Part 1: Transformation
Transform: from Latin transformare “change in shape, metamorphose,” from trans “across, beyond” (see trans-) + formare “to form” (see form (v.)).
When a caterpillar transforms into a butterfly, it’s no longer the same. It has a completely different form. It can fly. It has a probiscus.
More important, if you were never educated about caterpillars and butterflies and basic biology – maybe if you were an alien who just landed on the planet and saw a caterpillar next to a butterfly – you would not think they’re the same thing. You’d look at one and then the other and go nah, that’s not the same.
Children of the 80s and 90s remember the Transformers line of toys, when a truck becomes a giant robot, or a handgun turns into a different giant robot (completely ignoring physics).

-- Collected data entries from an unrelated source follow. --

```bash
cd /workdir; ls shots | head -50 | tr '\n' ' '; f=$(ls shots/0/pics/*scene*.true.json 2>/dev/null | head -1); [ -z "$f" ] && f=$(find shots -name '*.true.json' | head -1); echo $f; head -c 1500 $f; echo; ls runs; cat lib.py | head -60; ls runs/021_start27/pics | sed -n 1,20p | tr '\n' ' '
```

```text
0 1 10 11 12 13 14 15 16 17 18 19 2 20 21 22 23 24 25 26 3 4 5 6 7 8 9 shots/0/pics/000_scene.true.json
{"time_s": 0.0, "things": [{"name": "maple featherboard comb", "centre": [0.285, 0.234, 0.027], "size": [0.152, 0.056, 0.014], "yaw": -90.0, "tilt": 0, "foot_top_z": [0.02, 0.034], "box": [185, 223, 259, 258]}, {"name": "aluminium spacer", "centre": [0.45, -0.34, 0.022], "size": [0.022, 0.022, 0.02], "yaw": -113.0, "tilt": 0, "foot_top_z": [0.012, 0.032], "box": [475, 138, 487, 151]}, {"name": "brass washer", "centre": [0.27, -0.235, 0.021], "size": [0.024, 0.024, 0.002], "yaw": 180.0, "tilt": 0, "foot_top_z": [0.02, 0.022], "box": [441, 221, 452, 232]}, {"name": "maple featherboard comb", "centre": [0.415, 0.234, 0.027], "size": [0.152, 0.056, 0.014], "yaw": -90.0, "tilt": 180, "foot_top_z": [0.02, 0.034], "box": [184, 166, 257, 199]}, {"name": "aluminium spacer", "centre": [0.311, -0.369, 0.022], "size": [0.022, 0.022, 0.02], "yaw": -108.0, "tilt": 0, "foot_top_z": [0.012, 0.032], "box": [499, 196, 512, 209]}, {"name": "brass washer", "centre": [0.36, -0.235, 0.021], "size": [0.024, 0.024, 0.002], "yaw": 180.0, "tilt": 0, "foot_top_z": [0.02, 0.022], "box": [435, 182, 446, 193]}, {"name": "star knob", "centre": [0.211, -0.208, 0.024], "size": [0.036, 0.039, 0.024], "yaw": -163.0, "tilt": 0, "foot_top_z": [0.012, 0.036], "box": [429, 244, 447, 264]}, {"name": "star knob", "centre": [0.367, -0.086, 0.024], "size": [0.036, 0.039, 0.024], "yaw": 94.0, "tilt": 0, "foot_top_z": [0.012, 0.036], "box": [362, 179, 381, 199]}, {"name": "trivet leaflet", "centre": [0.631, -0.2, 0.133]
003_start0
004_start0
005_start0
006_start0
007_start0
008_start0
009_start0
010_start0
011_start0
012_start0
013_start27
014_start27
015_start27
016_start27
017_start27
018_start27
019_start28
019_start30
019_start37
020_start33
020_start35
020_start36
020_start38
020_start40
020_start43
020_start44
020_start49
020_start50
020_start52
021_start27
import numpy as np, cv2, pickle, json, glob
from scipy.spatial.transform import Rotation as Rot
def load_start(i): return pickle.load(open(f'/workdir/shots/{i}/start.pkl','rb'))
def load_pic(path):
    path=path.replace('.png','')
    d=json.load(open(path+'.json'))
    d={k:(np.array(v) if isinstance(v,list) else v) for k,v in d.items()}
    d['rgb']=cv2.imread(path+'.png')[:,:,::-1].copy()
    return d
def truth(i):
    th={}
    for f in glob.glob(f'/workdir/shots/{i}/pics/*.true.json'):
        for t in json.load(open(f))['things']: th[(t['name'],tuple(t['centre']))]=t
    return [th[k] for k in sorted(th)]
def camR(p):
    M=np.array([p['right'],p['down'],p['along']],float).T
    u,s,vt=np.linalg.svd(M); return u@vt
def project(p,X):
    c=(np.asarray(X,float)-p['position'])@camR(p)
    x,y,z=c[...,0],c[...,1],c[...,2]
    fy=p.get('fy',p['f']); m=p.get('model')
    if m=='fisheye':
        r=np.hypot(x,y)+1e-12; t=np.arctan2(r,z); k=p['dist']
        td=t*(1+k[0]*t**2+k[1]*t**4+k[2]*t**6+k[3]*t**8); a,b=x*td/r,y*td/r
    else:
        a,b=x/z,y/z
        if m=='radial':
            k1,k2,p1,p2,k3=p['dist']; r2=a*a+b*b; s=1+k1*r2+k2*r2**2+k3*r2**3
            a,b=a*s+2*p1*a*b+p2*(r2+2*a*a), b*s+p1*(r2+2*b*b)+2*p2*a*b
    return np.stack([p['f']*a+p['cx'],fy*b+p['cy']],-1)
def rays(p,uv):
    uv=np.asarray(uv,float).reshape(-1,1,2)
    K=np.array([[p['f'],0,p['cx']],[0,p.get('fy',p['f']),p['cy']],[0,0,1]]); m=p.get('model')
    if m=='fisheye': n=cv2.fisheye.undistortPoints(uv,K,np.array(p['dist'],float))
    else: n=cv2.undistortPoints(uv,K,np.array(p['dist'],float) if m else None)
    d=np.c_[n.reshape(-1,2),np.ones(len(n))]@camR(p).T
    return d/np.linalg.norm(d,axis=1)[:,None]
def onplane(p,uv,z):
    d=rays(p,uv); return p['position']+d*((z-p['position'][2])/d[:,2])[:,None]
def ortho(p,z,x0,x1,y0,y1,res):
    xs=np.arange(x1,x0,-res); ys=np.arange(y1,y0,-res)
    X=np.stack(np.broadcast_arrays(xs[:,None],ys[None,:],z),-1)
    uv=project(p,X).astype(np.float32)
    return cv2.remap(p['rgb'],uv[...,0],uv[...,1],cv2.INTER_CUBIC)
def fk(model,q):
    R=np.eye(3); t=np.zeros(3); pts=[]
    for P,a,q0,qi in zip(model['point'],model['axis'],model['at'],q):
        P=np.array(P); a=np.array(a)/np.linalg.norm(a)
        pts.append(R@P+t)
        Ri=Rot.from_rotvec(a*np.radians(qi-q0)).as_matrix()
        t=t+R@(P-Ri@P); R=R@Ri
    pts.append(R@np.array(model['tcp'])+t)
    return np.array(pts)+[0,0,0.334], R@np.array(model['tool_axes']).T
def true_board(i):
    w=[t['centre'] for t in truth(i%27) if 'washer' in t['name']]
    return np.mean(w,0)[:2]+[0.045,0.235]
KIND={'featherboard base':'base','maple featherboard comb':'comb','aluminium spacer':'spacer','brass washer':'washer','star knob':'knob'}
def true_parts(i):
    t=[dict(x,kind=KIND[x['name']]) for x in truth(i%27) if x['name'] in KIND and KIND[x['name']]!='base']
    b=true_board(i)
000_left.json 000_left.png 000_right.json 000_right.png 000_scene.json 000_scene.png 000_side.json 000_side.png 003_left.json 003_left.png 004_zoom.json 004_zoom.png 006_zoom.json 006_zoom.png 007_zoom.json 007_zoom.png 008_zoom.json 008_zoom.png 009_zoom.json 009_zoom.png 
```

Again, looking at Optimus Prime or Megatron in robot form versus Earth object form, you wouldn’t really think they’re the same thing.
When we talk about transformation in business, if it’s a real transformation, things should look totally different. What you started with looks nothing like what you ended up with.
The reason this is so difficult is because expensive consultants and terrible leaders who can only mumble buzzwords without a coherent idea of their own LOVE the word transformation. Digital transformation! Business process transformation! Innovative transformation!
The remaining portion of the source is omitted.